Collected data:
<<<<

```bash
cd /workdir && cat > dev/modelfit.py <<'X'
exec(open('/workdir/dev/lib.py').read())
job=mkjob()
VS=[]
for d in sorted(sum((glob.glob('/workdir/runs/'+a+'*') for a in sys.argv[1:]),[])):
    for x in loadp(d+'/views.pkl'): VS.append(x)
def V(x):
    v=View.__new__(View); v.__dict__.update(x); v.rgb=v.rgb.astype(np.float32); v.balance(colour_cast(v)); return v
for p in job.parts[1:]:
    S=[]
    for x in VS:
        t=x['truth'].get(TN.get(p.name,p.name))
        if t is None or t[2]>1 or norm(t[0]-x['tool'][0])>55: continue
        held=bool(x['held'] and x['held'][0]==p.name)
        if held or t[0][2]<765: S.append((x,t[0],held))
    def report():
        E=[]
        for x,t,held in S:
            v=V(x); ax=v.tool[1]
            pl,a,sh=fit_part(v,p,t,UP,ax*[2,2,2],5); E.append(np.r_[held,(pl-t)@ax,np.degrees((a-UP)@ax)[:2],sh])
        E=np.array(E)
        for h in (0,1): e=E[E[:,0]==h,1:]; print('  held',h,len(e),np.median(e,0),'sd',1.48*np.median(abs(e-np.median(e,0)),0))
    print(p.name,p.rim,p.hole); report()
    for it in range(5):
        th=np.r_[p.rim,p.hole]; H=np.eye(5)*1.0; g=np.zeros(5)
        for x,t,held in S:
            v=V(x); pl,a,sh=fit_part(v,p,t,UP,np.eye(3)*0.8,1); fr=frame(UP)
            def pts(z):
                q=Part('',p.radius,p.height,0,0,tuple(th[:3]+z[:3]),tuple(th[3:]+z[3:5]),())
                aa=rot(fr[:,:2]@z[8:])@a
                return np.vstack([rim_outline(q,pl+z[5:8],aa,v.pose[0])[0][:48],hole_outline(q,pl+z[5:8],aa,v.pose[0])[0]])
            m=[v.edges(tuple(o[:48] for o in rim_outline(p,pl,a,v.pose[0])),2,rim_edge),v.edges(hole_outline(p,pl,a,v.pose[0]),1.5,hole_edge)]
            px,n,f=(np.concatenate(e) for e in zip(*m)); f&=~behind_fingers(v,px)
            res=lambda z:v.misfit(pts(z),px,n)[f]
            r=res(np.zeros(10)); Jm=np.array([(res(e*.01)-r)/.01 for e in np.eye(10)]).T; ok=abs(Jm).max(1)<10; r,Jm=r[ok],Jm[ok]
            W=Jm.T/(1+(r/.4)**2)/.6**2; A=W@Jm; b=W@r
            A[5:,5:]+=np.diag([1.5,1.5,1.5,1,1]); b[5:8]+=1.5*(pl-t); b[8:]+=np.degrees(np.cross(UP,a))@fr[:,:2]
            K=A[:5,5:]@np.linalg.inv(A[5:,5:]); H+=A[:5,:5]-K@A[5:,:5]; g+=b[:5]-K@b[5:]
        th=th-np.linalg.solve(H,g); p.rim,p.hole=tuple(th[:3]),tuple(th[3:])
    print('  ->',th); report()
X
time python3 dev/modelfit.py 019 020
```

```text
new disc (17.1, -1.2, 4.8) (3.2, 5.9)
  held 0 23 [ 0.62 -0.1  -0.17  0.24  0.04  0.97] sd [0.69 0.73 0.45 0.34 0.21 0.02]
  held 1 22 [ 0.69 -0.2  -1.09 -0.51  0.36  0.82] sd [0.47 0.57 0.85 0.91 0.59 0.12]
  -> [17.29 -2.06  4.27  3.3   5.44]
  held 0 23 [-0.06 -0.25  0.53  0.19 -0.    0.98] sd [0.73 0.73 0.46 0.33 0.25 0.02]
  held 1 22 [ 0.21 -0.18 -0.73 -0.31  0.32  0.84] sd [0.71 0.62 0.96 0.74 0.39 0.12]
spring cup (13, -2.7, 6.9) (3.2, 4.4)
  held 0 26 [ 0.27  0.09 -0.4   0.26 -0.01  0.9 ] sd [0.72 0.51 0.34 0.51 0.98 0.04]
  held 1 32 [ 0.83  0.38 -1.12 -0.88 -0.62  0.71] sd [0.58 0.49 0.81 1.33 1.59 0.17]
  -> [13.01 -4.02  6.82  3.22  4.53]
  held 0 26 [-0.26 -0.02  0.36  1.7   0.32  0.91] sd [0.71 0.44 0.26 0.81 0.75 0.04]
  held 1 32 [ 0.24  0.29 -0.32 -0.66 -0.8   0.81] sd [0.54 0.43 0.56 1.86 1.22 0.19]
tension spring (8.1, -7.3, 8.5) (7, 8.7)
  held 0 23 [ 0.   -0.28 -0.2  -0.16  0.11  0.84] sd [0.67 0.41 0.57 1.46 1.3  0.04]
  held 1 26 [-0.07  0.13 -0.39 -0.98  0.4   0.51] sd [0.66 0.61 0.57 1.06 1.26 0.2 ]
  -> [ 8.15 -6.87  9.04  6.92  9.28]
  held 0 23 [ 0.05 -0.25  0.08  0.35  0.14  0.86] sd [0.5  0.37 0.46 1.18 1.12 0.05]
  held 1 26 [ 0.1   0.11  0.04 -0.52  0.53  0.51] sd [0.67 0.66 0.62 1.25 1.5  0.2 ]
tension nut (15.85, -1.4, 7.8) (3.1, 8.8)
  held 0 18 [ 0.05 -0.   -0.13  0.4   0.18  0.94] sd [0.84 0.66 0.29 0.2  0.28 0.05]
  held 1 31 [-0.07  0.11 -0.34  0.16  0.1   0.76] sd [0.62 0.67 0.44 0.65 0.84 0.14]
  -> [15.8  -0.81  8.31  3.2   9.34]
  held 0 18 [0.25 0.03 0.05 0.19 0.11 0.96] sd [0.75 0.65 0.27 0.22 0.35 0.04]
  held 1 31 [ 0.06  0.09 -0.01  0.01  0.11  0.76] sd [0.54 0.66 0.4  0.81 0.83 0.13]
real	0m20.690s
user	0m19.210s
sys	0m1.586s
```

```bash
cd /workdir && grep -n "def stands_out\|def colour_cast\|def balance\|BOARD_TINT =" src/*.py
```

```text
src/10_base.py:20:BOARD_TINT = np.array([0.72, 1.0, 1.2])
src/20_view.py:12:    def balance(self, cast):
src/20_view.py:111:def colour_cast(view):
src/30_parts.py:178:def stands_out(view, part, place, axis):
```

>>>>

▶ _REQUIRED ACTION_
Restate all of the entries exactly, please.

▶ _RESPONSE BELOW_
```bash
cd /workdir && cat > dev/modelfit.py <<'X'
exec(open('/workdir/dev/lib.py').read())
job=mkjob()
VS=[]
for d in sorted(sum((glob.glob('/workdir/runs/'+a+'*') for a in sys.argv[1:]),[])):
    for x in loadp(d+'/views.pkl'): VS.append(x)
def V(x):
    v=View.__new__(View); v.__dict__.update(x); v.rgb=v.rgb.astype(np.float32); v.balance(colour_cast(v)); return v
for p in job.parts[1:]:
    S=[]
    for x in VS:
        t=x['truth'].get(TN.get(p.name,p.name))
        if t is None or t[2]>1 or norm(t[0]-x['tool'][0])>55: continue
        held=bool(x['held'] and x['held'][0]==p.name)
        if held or t[0][2]<765: S.append((x,t[0],held))
    def report():
        E=[]
        for x,t,held in S:
            v=V(x); ax=v.tool[1]
            pl,a,sh=fit_part(v,p,t,UP,ax*[2,2,2],5); E.append(np.r_[held,(pl-t)@ax,np.degrees((a-UP)@ax)[:2],sh])
        E=np.array(E)
        for h in (0,1): e=E[E[:,0]==h,1:]; print('  held',h,len(e),np.median(e,0),'sd',1.48*np.median(abs(e-np.median(e,0)),0))
    print(p.name,p.rim,p.hole); report()
    for it in range(5):
        th=np.r_[p.rim,p.hole]; H=np.eye(5)*1.0; g=np.zeros(5)
        for x,t,held in S:
            v=V(x); pl,a,sh=fit_part(v,p,t,UP,np.eye(3)*0.8,1); fr=frame(UP)
            def pts(z):
                q=Part('',p.radius,p.height,0,0,tuple(th[:3]+z[:3]),tuple(th[3:]+z[3:5]),())
                aa=rot(fr[:,:2]@z[8:])@a
                return np.vstack([rim_outline(q,pl+z[5:8],aa,v.pose[0])[0][:48],hole_outline(q,pl+z[5:8],aa,v.pose[0])[0]])
            m=[v.edges(tuple(o[:48] for o in rim_outline(p,pl,a,v.pose[0])),2,rim_edge),v.edges(hole_outline(p,pl,a,v.pose[0]),1.5,hole_edge)]
            px,n,f=(np.concatenate(e) for e in zip(*m)); f&=~behind_fingers(v,px)
            res=lambda z:v.misfit(pts(z),px,n)[f]
            r=res(np.zeros(10)); Jm=np.array([(res(e*.01)-r)/.01 for e in np.eye(10)]).T; ok=abs(Jm).max(1)<10; r,Jm=r[ok],Jm[ok]
            W=Jm.T/(1+(r/.4)**2)/.6**2; A=W@Jm; b=W@r
            A[5:,5:]+=np.diag([1.5,1.5,1.5,1,1]); b[5:8]+=1.5*(pl-t); b[8:]+=np.degrees(np.cross(UP,a))@fr[:,:2]
            K=A[:5,5:]@np.linalg.inv(A[5:,5:]); H+=A[:5,:5]-K@A[5:,:5]; g+=b[:5]-K@b[5:]
        th=th-np.linalg.solve(H,g); p.rim,p.hole=tuple(th[:3]),tuple(th[3:])
    print('  ->',th); report()
X
time python3 dev/modelfit.py 019 020
```

```text
new disc (17.1, -1.2, 4.8) (3.2, 5.9)
  held 0 23 [ 0.62 -0.1  -0.17  0.24  0.04  0.97] sd [0.69 0.73 0.45 0.34 0.21 0.02]
  held 1 22 [ 0.69 -0.2  -1.09 -0.51  0.36  0.82] sd [0.47 0.57 0.85 0.91 0.59 0.12]
  -> [17.29 -2.06  4.27  3.3   5.44]
  held 0 23 [-0.06 -0.25  0.53  0.19 -0.    0.98] sd [0.73 0.73 0.46 0.33 0.25 0.02]
  held 1 22 [ 0.21 -0.18 -0.73 -0.31  0.32  0.84] sd [0.71 0.62 0.96 0.74 0.39 0.12]
spring cup (13, -2.7, 6.9) (3.2, 4.4)
  held 0 26 [ 0.27  0.09 -0.4   0.26 -0.01  0.9 ] sd [0.72 0.51 0.34 0.51 0.98 0.04]
  held 1 32 [ 0.83  0.38 -1.12 -0.88 -0.62  0.71] sd [0.58 0.49 0.81 1.33 1.59 0.17]
  -> [13.01 -4.02  6.82  3.22  4.53]
  held 0 26 [-0.26 -0.02  0.36  1.7   0.32  0.91] sd [0.71 0.44 0.26 0.81 0.75 0.04]
  held 1 32 [ 0.24  0.29 -0.32 -0.66 -0.8   0.81] sd [0.54 0.43 0.56 1.86 1.22 0.19]
tension spring (8.1, -7.3, 8.5) (7, 8.7)
  held 0 23 [ 0.   -0.28 -0.2  -0.16  0.11  0.84] sd [0.67 0.41 0.57 1.46 1.3  0.04]
  held 1 26 [-0.07  0.13 -0.39 -0.98  0.4   0.51] sd [0.66 0.61 0.57 1.06 1.26 0.2 ]
  -> [ 8.15 -6.87  9.04  6.92  9.28]
  held 0 23 [ 0.05 -0.25  0.08  0.35  0.14  0.86] sd [0.5  0.37 0.46 1.18 1.12 0.05]
  held 1 26 [ 0.1   0.11  0.04 -0.52  0.53  0.51] sd [0.67 0.66 0.62 1.25 1.5  0.2 ]
tension nut (15.85, -1.4, 7.8) (3.1, 8.8)
  held 0 18 [ 0.05 -0.   -0.13  0.4   0.18  0.94] sd [0.84 0.66 0.29 0.2  0.28 0.05]
  held 1 31 [-0.07  0.11 -0.34  0.16  0.1   0.76] sd [0.62 0.67 0.44 0.65 0.84 0.14]
  -> [15.8  -0.81  8.31  3.2   9.34]
  held 0 18 [0.25 0.03 0.05 0.19 0.11 0.96] sd [0.75 0.65 0.27 0.22 0.35 0.04]
  held 1 31 [ 0.06  0.09 -0.01  0.01  0.11  0.76] sd [0.54 0.66 0.4  0.81 0.83 0.13]
real	0m20.690s
user	0m19.210s
sys	0m1.586s
```

```bash
cd /workdir && grep -n "def stands_out\|def colour_cast\|def balance\|BOARD_TINT =" src/*.py
```

```text
src/10_base.py:20:BOARD_TINT = np.array([0.72, 1.0, 1.2])
src/20_view.py:12:    def balance(self, cast):
src/20_view.py:111:def colour_cast(view):
src/30_parts.py:178:def stands_out(view, part, place, axis):
```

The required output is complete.